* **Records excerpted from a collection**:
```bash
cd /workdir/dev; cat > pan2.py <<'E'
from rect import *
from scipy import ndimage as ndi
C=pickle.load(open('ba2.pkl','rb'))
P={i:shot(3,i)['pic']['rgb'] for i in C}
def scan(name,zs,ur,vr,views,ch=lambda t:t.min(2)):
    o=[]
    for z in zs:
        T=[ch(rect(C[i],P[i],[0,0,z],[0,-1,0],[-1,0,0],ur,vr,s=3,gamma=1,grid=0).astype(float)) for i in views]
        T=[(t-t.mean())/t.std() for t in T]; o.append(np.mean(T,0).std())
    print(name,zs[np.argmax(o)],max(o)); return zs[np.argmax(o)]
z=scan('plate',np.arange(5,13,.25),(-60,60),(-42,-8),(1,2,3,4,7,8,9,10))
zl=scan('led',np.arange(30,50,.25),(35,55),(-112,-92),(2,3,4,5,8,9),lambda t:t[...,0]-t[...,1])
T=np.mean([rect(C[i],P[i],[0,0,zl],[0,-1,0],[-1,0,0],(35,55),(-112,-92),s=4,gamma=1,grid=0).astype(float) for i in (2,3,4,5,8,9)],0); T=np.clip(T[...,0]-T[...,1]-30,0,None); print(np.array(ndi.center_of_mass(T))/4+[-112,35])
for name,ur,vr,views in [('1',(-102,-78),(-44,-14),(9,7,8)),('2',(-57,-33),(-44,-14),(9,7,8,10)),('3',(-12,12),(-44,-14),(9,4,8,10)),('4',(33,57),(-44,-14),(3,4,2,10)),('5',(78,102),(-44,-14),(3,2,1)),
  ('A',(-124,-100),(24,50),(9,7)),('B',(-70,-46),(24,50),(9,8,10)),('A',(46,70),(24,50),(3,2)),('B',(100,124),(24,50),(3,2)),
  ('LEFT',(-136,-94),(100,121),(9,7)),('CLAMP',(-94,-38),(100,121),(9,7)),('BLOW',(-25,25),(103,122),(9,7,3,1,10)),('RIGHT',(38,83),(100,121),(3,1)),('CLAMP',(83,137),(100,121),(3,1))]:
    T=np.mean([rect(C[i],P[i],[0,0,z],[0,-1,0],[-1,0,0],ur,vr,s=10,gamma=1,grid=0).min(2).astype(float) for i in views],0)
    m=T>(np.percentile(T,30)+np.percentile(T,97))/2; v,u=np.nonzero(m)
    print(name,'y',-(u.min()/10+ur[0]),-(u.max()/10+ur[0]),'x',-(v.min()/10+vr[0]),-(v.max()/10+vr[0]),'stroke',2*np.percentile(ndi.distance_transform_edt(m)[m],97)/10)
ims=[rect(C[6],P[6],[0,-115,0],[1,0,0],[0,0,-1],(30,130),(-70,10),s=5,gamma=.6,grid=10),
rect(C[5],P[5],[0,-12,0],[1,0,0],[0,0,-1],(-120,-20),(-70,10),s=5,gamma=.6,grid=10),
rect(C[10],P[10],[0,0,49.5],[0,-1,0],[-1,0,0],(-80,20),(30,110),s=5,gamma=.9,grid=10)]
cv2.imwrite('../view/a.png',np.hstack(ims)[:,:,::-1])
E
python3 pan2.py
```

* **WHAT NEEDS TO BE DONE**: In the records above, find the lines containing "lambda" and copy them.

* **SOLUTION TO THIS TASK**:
def scan(name,zs,ur,vr,views,ch=lambda t:t.min(2)):
zl=scan('led',np.arange(30,50,.25),(35,55),(-112,-92),(2,3,4,5,8,9),lambda t:t[...,0]-t[...,1])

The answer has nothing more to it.